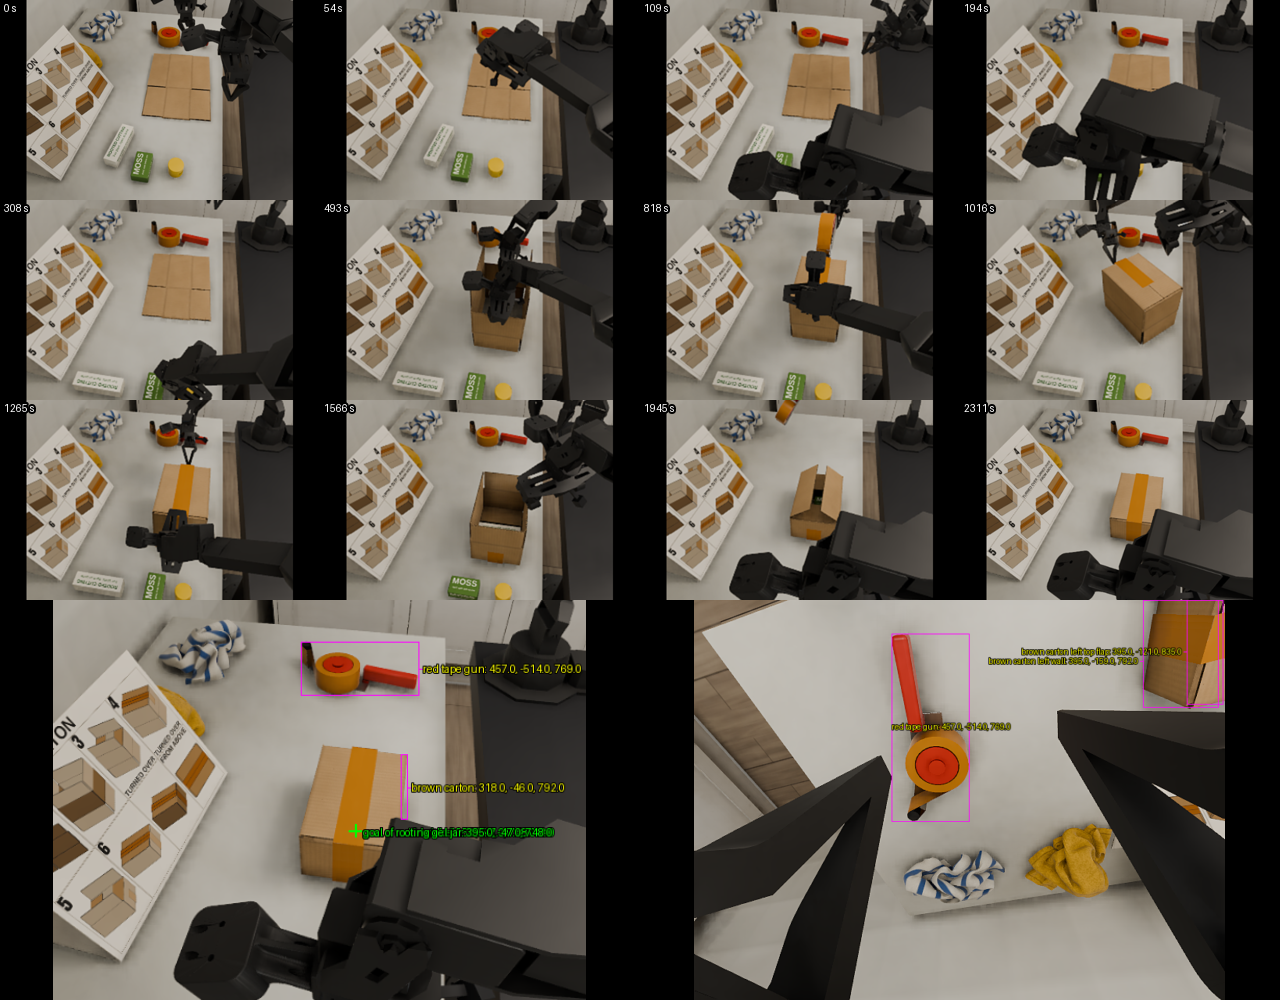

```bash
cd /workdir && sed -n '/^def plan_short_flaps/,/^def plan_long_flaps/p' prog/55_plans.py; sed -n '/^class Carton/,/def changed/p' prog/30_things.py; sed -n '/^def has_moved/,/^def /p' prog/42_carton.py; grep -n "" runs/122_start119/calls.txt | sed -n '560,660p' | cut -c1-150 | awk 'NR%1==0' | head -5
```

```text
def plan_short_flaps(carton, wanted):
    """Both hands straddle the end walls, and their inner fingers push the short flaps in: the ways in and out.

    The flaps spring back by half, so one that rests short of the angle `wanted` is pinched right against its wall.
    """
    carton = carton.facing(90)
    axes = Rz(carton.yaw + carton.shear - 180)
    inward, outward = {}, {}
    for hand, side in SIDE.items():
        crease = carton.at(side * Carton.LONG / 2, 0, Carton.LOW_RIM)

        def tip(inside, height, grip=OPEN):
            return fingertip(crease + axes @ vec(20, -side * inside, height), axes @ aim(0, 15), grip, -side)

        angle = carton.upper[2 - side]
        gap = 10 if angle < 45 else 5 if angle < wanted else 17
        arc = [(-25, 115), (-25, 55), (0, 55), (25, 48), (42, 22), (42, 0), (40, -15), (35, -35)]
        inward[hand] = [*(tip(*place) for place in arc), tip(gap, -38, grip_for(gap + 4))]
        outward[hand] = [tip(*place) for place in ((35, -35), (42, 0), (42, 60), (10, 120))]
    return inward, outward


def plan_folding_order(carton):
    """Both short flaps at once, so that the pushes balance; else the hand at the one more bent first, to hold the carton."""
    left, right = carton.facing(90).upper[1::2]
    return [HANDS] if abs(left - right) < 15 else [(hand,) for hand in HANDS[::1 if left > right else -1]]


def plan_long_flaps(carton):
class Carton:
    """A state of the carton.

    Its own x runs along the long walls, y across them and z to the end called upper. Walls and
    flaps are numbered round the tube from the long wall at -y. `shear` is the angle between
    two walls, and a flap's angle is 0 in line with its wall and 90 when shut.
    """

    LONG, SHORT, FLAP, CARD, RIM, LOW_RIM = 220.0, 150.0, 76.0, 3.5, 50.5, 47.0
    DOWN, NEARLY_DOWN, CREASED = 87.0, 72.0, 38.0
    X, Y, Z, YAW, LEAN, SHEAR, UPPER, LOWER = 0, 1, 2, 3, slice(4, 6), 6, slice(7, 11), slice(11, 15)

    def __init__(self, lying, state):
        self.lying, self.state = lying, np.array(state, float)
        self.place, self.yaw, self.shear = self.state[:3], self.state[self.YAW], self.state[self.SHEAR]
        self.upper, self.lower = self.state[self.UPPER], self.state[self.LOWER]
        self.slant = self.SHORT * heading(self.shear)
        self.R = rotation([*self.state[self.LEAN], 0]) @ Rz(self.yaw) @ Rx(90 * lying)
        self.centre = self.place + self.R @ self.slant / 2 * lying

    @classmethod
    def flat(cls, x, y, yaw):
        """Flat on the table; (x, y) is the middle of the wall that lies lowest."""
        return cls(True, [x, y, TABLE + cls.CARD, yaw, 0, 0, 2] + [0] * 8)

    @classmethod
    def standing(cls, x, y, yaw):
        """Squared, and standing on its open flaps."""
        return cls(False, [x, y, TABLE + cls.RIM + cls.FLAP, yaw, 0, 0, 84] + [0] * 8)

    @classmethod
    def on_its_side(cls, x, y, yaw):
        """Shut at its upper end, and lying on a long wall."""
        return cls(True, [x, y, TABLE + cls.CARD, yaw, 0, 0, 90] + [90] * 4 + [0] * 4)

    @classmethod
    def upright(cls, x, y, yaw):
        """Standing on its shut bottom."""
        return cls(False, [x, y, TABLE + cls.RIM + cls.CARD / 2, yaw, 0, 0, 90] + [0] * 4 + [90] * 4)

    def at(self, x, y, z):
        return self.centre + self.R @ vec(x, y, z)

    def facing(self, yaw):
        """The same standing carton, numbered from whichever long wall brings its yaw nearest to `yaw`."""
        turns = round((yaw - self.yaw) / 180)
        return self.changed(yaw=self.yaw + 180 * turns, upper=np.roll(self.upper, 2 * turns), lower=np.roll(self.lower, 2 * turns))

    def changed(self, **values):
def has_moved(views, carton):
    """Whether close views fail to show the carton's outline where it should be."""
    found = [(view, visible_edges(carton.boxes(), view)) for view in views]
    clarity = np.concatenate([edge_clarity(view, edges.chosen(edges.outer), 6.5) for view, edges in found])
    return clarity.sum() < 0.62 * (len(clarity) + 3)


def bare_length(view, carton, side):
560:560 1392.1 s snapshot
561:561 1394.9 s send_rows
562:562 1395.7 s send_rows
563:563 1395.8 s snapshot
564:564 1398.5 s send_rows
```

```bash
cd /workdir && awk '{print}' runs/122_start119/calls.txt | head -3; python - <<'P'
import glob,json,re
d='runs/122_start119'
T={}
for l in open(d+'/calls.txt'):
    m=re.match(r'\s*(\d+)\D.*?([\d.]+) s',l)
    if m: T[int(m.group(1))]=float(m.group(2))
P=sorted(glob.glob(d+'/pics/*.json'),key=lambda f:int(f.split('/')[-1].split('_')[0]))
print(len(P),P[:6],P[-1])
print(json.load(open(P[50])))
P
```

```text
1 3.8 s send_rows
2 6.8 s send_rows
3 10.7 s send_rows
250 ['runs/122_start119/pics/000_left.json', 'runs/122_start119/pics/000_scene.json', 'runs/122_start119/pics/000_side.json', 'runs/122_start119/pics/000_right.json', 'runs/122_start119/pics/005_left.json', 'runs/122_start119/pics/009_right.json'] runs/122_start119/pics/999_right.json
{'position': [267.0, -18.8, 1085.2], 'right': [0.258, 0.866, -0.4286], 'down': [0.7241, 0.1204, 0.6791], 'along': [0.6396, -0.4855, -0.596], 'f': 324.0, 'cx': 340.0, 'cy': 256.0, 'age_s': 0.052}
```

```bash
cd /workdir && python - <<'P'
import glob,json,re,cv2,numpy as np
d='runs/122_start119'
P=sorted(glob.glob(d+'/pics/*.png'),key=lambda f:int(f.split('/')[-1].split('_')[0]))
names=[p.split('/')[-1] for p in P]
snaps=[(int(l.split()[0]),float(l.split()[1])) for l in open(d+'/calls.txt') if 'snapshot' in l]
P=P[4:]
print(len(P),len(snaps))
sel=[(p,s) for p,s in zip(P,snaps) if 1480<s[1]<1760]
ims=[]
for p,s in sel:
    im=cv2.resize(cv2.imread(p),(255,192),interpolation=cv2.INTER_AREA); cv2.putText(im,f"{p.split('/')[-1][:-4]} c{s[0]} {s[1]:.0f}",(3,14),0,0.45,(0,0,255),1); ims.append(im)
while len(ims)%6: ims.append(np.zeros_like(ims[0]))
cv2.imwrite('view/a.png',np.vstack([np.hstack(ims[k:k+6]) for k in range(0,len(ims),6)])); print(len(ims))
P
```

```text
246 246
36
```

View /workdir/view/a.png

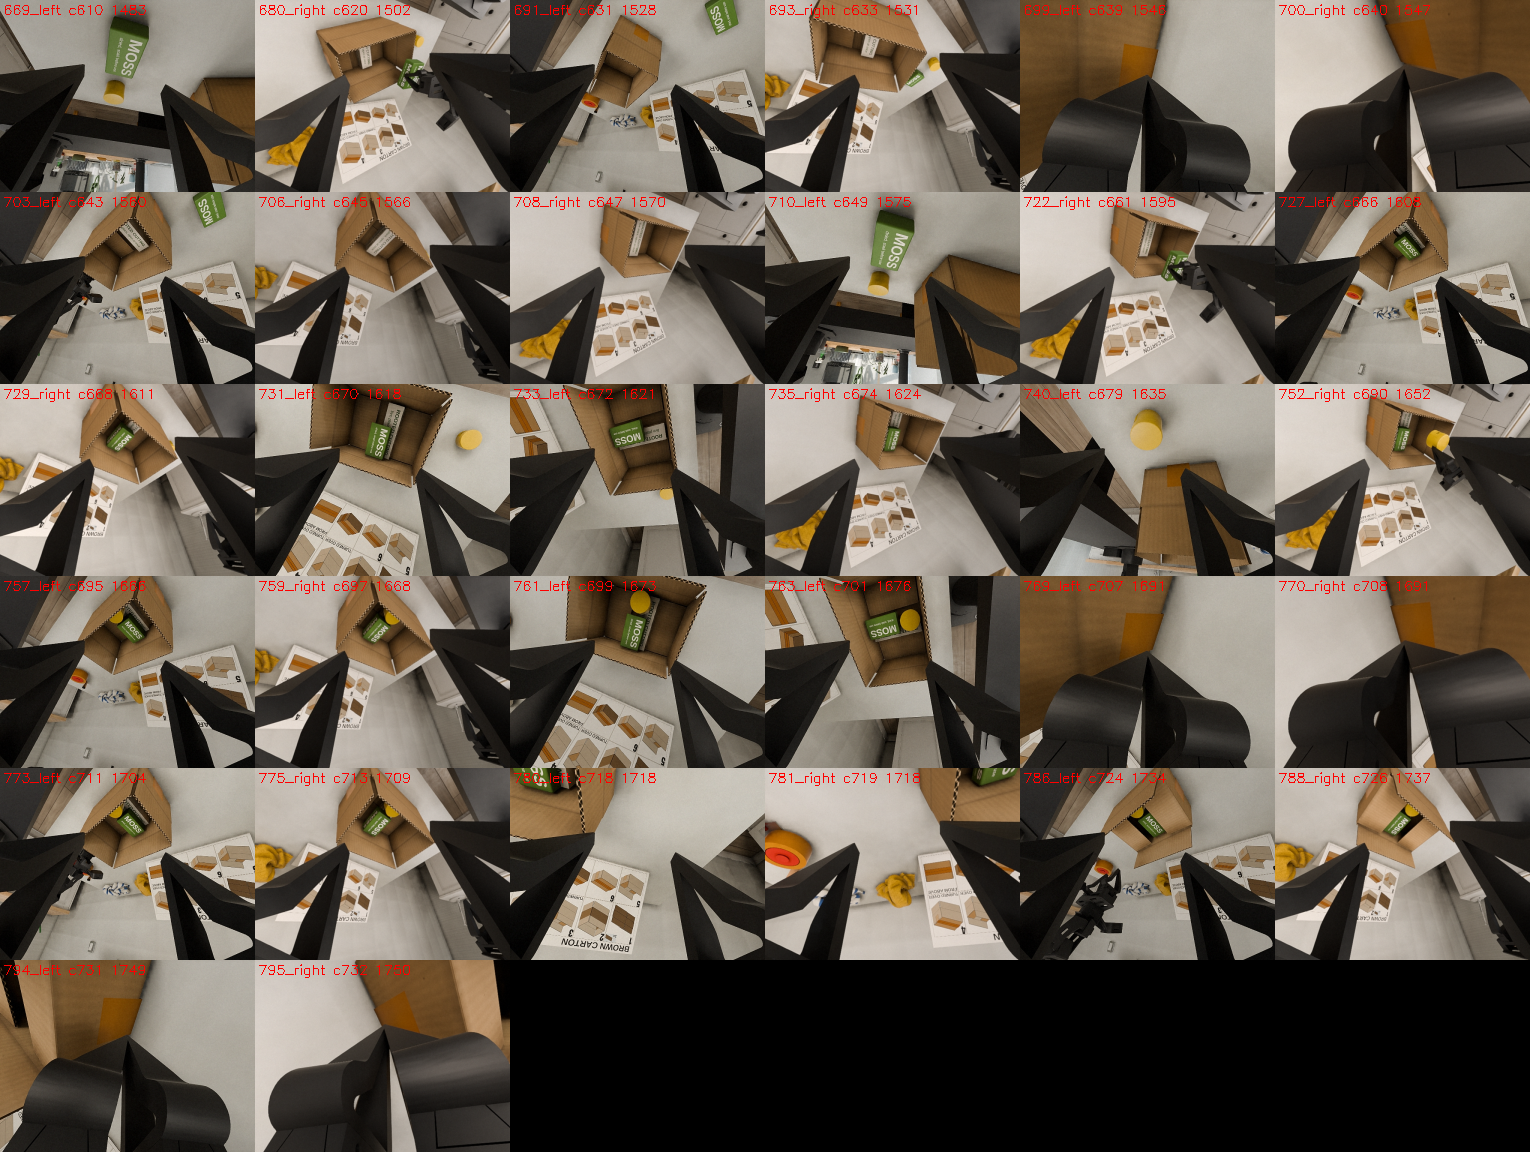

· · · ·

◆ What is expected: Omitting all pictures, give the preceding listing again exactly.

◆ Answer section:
```bash
cd /workdir && sed -n '/^def plan_short_flaps/,/^def plan_long_flaps/p' prog/55_plans.py; sed -n '/^class Carton/,/def changed/p' prog/30_things.py; sed -n '/^def has_moved/,/^def /p' prog/42_carton.py; grep -n "" runs/122_start119/calls.txt | sed -n '560,660p' | cut -c1-150 | awk 'NR%1==0' | head -5
```

```text
def plan_short_flaps(carton, wanted):
    """Both hands straddle the end walls, and their inner fingers push the short flaps in: the ways in and out.

    The flaps spring back by half, so one that rests short of the angle `wanted` is pinched right against its wall.
    """
    carton = carton.facing(90)
    axes = Rz(carton.yaw + carton.shear - 180)
    inward, outward = {}, {}
    for hand, side in SIDE.items():
        crease = carton.at(side * Carton.LONG / 2, 0, Carton.LOW_RIM)

        def tip(inside, height, grip=OPEN):
            return fingertip(crease + axes @ vec(20, -side * inside, height), axes @ aim(0, 15), grip, -side)

        angle = carton.upper[2 - side]
        gap = 10 if angle < 45 else 5 if angle < wanted else 17
        arc = [(-25, 115), (-25, 55), (0, 55), (25, 48), (42, 22), (42, 0), (40, -15), (35, -35)]
        inward[hand] = [*(tip(*place) for place in arc), tip(gap, -38, grip_for(gap + 4))]
        outward[hand] = [tip(*place) for place in ((35, -35), (42, 0), (42, 60), (10, 120))]
    return inward, outward


def plan_folding_order(carton):
    """Both short flaps at once, so that the pushes balance; else the hand at the one more bent first, to hold the carton."""
    left, right = carton.facing(90).upper[1::2]
    return [HANDS] if abs(left - right) < 15 else [(hand,) for hand in HANDS[::1 if left > right else -1]]


def plan_long_flaps(carton):
class Carton:
    """A state of the carton.

    Its own x runs along the long walls, y across them and z to the end called upper. Walls and
    flaps are numbered round the tube from the long wall at -y. `shear` is the angle between
    two walls, and a flap's angle is 0 in line with its wall and 90 when shut.
    """

    LONG, SHORT, FLAP, CARD, RIM, LOW_RIM = 220.0, 150.0, 76.0, 3.5, 50.5, 47.0
    DOWN, NEARLY_DOWN, CREASED = 87.0, 72.0, 38.0
    X, Y, Z, YAW, LEAN, SHEAR, UPPER, LOWER = 0, 1, 2, 3, slice(4, 6), 6, slice(7, 11), slice(11, 15)

    def __init__(self, lying, state):
        self.lying, self.state = lying, np.array(state, float)
        self.place, self.yaw, self.shear = self.state[:3], self.state[self.YAW], self.state[self.SHEAR]
        self.upper, self.lower = self.state[self.UPPER], self.state[self.LOWER]
        self.slant = self.SHORT * heading(self.shear)
        self.R = rotation([*self.state[self.LEAN], 0]) @ Rz(self.yaw) @ Rx(90 * lying)
        self.centre = self.place + self.R @ self.slant / 2 * lying

    @classmethod
    def flat(cls, x, y, yaw):
        """Flat on the table; (x, y) is the middle of the wall that lies lowest."""
        return cls(True, [x, y, TABLE + cls.CARD, yaw, 0, 0, 2] + [0] * 8)

    @classmethod
    def standing(cls, x, y, yaw):
        """Squared, and standing on its open flaps."""
        return cls(False, [x, y, TABLE + cls.RIM + cls.FLAP, yaw, 0, 0, 84] + [0] * 8)

    @classmethod
    def on_its_side(cls, x, y, yaw):
        """Shut at its upper end, and lying on a long wall."""
        return cls(True, [x, y, TABLE + cls.CARD, yaw, 0, 0, 90] + [90] * 4 + [0] * 4)

    @classmethod
    def upright(cls, x, y, yaw):
        """Standing on its shut bottom."""
        return cls(False, [x, y, TABLE + cls.RIM + cls.CARD / 2, yaw, 0, 0, 90] + [0] * 4 + [90] * 4)

    def at(self, x, y, z):
        return self.centre + self.R @ vec(x, y, z)

    def facing(self, yaw):
        """The same standing carton, numbered from whichever long wall brings its yaw nearest to `yaw`."""
        turns = round((yaw - self.yaw) / 180)
        return self.changed(yaw=self.yaw + 180 * turns, upper=np.roll(self.upper, 2 * turns), lower=np.roll(self.lower, 2 * turns))

    def changed(self, **values):
def has_moved(views, carton):
    """Whether close views fail to show the carton's outline where it should be."""
    found = [(view, visible_edges(carton.boxes(), view)) for view in views]
    clarity = np.concatenate([edge_clarity(view, edges.chosen(edges.outer), 6.5) for view, edges in found])
    return clarity.sum() < 0.62 * (len(clarity) + 3)


def bare_length(view, carton, side):
560:560 1392.1 s snapshot
561:561 1394.9 s send_rows
562:562 1395.7 s send_rows
563:563 1395.8 s snapshot
564:564 1398.5 s send_rows
```

```bash
cd /workdir && awk '{print}' runs/122_start119/calls.txt | head -3; python - <<'P'
import glob,json,re
d='runs/122_start119'
T={}
for l in open(d+'/calls.txt'):
    m=re.match(r'\s*(\d+)\D.*?([\d.]+) s',l)
    if m: T[int(m.group(1))]=float(m.group(2))
P=sorted(glob.glob(d+'/pics/*.json'),key=lambda f:int(f.split('/')[-1].split('_')[0]))
print(len(P),P[:6],P[-1])
print(json.load(open(P[50])))
P
```

```text
1 3.8 s send_rows
2 6.8 s send_rows
3 10.7 s send_rows
250 ['runs/122_start119/pics/000_left.json', 'runs/122_start119/pics/000_scene.json', 'runs/122_start119/pics/000_side.json', 'runs/122_start119/pics/000_right.json', 'runs/122_start119/pics/005_left.json', 'runs/122_start119/pics/009_right.json'] runs/122_start119/pics/999_right.json
{'position': [267.0, -18.8, 1085.2], 'right': [0.258, 0.866, -0.4286], 'down': [0.7241, 0.1204, 0.6791], 'along': [0.6396, -0.4855, -0.596], 'f': 324.0, 'cx': 340.0, 'cy': 256.0, 'age_s': 0.052}
```

```bash
cd /workdir && python - <<'P'
import glob,json,re,cv2,numpy as np
d='runs/122_start119'
P=sorted(glob.glob(d+'/pics/*.png'),key=lambda f:int(f.split('/')[-1].split('_')[0]))
names=[p.split('/')[-1] for p in P]
snaps=[(int(l.split()[0]),float(l.split()[1])) for l in open(d+'/calls.txt') if 'snapshot' in l]
P=P[4:]
print(len(P),len(snaps))
sel=[(p,s) for p,s in zip(P,snaps) if 1480<s[1]<1760]
ims=[]
for p,s in sel:
    im=cv2.resize(cv2.imread(p),(255,192),interpolation=cv2.INTER_AREA); cv2.putText(im,f"{p.split('/')[-1][:-4]} c{s[0]} {s[1]:.0f}",(3,14),0,0.45,(0,0,255),1); ims.append(im)
while len(ims)%6: ims.append(np.zeros_like(ims[0]))
cv2.imwrite('view/a.png',np.vstack([np.hstack(ims[k:k+6]) for k in range(0,len(ims),6)])); print(len(ims))
P
```

```text
246 246
36
```

View /workdir/view/a.png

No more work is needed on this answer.